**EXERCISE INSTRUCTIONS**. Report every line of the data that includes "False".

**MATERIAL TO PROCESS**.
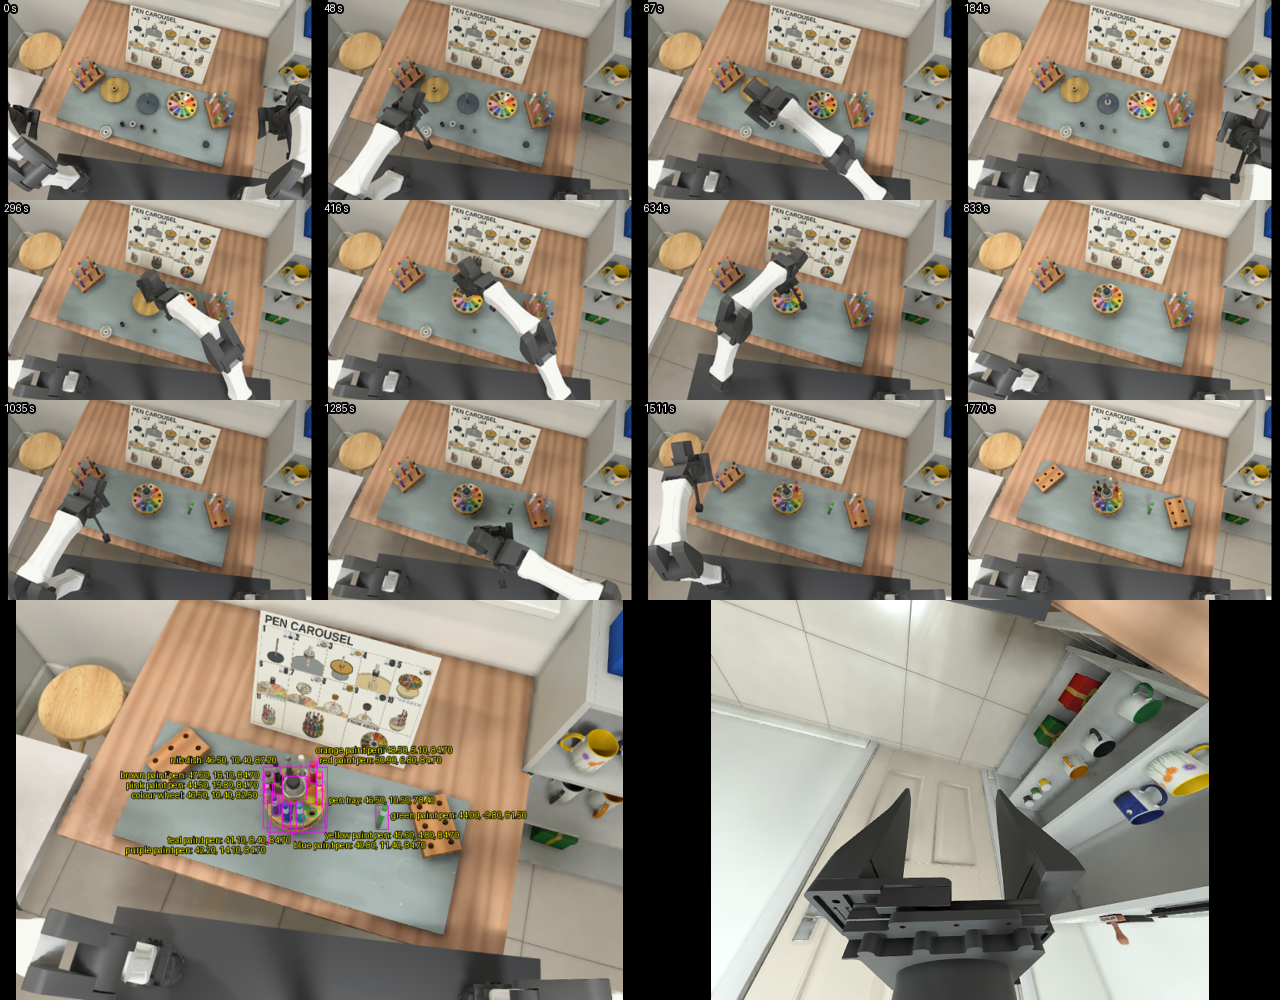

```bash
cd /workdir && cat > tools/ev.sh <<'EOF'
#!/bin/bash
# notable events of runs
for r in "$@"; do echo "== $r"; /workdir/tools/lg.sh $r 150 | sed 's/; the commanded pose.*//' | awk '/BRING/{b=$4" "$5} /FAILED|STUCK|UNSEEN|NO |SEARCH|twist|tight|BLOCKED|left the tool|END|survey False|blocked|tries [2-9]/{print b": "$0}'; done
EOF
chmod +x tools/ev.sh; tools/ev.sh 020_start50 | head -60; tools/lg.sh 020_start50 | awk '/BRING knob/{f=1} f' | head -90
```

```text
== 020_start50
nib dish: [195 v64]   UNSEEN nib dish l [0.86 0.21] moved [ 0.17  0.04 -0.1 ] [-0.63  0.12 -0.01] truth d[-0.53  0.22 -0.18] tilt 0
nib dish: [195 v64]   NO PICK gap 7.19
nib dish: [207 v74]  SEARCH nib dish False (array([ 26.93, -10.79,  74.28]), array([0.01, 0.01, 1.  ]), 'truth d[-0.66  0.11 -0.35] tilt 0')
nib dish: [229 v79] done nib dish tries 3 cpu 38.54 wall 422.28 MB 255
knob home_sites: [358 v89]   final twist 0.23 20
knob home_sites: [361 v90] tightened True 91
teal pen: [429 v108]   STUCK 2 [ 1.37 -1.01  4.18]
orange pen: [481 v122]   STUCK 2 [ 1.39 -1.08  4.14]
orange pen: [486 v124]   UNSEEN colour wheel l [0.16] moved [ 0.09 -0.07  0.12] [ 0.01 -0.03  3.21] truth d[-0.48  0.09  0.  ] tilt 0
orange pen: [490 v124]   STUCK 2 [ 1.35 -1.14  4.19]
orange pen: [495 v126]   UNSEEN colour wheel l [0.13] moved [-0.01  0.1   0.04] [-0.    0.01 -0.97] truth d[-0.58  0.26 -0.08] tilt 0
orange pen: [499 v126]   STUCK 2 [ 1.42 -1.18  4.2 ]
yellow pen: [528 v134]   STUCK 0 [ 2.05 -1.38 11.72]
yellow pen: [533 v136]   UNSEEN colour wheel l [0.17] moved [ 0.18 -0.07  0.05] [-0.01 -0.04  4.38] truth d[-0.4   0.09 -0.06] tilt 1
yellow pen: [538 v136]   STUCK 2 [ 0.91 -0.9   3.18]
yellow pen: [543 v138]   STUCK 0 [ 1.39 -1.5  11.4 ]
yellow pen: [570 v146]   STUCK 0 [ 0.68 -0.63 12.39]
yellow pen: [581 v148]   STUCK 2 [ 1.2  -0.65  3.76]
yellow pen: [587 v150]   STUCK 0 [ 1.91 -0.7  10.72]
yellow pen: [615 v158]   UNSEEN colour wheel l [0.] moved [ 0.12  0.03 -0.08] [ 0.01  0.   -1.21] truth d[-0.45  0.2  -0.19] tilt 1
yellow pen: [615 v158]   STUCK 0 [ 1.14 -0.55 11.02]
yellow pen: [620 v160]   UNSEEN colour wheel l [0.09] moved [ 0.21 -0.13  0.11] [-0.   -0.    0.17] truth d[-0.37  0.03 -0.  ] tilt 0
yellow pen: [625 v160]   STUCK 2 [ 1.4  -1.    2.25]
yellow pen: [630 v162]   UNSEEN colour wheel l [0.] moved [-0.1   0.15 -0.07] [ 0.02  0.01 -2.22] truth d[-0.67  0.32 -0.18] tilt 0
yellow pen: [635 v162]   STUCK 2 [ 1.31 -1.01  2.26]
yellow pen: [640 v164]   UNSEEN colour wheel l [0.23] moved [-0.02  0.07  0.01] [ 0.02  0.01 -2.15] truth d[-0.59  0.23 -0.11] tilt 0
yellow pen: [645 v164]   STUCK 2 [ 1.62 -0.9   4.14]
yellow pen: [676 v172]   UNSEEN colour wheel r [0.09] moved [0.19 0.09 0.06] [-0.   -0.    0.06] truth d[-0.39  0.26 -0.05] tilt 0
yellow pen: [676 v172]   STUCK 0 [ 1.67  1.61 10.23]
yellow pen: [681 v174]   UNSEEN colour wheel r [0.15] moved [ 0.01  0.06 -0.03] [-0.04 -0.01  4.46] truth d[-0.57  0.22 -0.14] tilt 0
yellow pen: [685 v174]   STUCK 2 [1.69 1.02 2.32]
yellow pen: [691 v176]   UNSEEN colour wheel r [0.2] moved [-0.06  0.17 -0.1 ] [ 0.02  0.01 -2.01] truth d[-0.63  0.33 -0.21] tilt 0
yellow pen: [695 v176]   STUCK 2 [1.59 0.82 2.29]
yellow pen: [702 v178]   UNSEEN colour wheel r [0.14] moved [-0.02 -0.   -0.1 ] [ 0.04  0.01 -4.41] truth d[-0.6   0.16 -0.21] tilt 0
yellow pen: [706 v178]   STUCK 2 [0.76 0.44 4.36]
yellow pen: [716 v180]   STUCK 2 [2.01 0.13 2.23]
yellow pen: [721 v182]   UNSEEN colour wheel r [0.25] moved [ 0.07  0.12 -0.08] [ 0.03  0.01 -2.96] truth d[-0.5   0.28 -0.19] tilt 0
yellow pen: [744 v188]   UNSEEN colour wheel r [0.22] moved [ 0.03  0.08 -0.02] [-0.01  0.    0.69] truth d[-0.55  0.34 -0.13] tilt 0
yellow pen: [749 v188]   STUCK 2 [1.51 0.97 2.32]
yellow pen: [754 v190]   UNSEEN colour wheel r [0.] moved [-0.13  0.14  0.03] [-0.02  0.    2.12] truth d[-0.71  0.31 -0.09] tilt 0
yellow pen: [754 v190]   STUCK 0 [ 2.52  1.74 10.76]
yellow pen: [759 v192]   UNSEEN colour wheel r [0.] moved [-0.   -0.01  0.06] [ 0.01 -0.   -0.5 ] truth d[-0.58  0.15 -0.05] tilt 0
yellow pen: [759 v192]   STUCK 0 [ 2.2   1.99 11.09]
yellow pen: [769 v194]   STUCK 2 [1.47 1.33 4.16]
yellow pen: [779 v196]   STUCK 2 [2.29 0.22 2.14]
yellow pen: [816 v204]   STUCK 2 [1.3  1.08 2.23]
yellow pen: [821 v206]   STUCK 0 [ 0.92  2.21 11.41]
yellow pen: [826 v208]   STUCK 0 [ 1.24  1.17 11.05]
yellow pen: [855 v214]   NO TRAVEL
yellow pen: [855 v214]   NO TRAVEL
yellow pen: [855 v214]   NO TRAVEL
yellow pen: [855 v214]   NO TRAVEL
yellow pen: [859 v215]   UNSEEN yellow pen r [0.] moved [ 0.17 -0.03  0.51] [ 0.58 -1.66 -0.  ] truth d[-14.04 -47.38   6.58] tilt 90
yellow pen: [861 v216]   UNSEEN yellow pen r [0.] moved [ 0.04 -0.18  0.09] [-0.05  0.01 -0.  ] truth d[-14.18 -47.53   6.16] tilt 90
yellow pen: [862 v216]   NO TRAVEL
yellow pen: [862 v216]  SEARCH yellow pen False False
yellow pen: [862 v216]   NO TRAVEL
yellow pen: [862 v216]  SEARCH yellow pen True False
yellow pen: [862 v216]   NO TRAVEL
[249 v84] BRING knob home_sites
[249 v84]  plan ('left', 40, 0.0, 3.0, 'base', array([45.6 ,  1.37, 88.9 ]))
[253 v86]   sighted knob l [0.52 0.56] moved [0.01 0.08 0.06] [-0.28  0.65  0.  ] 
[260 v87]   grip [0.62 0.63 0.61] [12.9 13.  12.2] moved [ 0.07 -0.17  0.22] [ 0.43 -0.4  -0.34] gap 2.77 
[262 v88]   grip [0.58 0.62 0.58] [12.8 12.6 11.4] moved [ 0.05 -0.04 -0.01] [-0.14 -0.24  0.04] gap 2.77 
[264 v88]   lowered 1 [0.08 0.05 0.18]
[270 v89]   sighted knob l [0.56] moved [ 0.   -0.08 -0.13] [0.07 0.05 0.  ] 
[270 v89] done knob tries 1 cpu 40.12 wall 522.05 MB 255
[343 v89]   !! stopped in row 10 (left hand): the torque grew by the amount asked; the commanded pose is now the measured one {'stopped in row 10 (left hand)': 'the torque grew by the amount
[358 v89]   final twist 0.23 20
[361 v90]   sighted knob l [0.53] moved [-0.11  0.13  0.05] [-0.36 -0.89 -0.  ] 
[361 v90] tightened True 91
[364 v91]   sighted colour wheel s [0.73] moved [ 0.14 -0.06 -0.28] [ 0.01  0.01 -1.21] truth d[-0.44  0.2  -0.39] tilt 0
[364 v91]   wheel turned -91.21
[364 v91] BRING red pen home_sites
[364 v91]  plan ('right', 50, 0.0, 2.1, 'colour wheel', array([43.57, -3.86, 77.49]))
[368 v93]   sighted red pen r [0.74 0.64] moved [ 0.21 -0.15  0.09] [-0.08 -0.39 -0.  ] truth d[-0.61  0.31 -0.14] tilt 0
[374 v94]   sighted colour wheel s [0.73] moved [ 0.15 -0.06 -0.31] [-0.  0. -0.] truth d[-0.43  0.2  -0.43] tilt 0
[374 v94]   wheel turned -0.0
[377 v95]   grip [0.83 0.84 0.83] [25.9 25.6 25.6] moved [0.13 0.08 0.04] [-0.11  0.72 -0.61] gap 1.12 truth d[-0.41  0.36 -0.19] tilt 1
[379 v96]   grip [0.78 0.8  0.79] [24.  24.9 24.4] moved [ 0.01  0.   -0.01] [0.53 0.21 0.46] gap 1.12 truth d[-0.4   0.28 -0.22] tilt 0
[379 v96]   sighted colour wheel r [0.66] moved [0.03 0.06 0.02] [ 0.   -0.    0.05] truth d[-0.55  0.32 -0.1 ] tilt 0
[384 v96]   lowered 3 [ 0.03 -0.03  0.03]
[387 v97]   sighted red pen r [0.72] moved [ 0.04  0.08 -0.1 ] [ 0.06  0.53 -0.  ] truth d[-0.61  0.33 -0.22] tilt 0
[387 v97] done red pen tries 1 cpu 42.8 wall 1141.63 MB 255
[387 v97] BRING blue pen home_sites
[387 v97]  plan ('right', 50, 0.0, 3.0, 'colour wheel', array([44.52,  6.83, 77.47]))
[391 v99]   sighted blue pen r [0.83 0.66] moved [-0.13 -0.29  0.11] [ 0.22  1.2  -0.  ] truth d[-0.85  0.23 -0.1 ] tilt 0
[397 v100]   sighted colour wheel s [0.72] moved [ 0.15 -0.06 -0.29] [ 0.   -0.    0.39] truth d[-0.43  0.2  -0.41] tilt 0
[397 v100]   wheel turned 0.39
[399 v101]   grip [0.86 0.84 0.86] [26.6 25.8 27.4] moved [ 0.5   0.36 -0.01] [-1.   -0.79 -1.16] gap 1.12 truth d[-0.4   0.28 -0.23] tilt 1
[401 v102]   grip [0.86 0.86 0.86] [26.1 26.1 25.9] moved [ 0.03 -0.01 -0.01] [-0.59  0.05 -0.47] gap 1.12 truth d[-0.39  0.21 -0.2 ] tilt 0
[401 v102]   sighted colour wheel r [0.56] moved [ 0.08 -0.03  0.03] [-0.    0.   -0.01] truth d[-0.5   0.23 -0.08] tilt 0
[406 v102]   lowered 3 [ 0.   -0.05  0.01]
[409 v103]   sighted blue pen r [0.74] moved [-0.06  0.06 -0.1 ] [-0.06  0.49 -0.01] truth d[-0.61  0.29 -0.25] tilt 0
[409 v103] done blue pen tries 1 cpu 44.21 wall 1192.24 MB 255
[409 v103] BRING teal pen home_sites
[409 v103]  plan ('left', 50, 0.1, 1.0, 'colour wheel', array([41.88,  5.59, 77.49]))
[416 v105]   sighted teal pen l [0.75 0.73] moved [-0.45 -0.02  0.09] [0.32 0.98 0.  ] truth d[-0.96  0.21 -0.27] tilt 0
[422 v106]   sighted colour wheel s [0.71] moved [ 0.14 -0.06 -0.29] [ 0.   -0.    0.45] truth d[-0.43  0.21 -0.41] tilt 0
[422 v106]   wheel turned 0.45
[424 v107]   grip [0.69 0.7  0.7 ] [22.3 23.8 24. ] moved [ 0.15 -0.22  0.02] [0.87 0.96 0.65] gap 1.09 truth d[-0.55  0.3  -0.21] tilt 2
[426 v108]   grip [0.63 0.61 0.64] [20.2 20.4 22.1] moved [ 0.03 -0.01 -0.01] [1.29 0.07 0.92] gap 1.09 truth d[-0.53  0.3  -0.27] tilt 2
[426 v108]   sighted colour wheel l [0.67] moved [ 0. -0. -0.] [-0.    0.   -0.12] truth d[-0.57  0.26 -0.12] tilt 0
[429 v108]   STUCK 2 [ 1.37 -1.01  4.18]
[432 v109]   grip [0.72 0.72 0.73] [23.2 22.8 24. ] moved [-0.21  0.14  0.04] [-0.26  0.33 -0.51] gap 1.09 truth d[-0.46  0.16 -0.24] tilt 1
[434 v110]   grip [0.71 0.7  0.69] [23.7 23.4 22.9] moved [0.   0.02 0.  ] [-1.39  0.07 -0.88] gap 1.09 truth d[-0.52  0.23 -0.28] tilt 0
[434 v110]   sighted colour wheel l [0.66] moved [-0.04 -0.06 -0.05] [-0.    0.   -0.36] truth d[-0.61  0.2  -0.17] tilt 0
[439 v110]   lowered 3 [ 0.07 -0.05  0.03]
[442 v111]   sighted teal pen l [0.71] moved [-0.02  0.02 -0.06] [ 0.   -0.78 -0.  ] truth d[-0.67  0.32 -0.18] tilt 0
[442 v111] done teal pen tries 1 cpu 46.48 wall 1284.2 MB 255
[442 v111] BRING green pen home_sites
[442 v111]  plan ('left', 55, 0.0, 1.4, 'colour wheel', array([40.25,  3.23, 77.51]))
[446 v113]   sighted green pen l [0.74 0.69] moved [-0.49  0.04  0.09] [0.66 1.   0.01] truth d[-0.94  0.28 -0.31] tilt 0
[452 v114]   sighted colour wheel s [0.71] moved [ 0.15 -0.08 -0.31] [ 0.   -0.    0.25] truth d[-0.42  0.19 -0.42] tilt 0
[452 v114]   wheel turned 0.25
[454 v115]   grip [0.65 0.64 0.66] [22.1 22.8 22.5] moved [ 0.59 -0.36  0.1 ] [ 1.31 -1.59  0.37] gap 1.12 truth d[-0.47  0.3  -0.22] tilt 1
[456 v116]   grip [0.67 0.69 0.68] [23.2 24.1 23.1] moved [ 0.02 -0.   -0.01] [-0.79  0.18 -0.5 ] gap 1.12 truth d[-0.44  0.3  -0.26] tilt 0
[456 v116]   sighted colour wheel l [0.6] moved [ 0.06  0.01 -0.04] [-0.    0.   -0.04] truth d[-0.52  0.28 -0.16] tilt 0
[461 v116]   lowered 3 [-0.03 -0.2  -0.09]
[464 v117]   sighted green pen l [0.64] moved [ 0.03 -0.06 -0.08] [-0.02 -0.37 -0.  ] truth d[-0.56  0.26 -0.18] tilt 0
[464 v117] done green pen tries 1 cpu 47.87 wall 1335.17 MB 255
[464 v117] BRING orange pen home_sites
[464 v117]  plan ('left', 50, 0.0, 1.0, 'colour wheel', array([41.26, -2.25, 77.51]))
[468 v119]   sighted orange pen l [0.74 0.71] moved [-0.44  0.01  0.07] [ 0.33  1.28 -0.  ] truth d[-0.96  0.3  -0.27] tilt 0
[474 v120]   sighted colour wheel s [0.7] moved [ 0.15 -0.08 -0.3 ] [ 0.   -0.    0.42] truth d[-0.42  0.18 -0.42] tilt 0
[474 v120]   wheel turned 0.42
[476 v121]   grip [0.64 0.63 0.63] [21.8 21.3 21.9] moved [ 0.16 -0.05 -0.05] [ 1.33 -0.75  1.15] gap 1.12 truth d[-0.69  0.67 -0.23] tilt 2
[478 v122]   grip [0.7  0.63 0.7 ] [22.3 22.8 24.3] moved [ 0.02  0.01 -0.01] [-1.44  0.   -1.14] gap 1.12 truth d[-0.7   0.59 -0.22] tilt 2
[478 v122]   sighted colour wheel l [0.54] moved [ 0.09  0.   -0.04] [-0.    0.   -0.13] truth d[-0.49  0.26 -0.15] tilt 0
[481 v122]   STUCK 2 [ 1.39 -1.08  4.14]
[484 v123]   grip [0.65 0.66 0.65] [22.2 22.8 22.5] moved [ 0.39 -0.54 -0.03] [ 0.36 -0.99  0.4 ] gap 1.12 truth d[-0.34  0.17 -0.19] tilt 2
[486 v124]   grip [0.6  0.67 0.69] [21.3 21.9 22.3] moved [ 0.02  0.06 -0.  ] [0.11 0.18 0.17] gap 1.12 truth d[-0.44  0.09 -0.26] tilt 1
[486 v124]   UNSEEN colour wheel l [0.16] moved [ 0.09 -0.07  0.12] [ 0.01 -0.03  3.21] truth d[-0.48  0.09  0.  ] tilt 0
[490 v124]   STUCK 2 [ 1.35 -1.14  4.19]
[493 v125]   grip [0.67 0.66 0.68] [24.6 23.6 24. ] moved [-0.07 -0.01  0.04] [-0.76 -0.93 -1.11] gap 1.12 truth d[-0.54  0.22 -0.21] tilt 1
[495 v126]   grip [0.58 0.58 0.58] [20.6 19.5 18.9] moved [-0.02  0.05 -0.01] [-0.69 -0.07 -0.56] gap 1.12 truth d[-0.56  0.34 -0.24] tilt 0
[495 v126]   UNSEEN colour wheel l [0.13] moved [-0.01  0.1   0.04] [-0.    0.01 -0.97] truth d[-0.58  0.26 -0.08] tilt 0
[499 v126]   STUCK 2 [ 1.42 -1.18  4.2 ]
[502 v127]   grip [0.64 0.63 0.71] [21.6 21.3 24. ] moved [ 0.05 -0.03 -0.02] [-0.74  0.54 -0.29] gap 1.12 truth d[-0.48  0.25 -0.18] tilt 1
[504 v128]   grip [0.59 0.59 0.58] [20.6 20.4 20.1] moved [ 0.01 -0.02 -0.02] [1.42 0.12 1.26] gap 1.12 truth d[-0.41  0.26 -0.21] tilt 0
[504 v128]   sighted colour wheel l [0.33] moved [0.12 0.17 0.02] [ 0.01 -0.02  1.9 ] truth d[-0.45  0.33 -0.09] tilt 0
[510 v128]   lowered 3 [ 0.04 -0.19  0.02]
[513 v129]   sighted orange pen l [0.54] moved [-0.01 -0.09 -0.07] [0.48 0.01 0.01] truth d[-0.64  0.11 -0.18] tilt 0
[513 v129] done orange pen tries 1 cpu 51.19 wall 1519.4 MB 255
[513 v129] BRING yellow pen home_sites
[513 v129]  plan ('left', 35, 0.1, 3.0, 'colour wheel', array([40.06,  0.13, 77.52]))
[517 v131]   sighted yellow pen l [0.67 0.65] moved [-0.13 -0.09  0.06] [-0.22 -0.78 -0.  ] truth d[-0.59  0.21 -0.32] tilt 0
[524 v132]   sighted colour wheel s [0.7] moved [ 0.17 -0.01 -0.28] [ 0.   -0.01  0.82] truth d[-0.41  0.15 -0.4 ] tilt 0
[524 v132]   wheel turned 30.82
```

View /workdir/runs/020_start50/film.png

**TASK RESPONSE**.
for r in "$@"; do echo "== $r"; /workdir/tools/lg.sh $r 150 | sed 's/; the commanded pose.*//' | awk '/BRING/{b=$4" "$5} /FAILED|STUCK|UNSEEN|NO |SEARCH|twist|tight|BLOCKED|left the tool|END|survey False|blocked|tries [2-9]/{print b": "$0}'; done
nib dish: [207 v74]  SEARCH nib dish False (array([ 26.93, -10.79,  74.28]), array([0.01, 0.01, 1.  ]), 'truth d[-0.66  0.11 -0.35] tilt 0')
yellow pen: [862 v216]  SEARCH yellow pen False False
yellow pen: [862 v216]  SEARCH yellow pen True False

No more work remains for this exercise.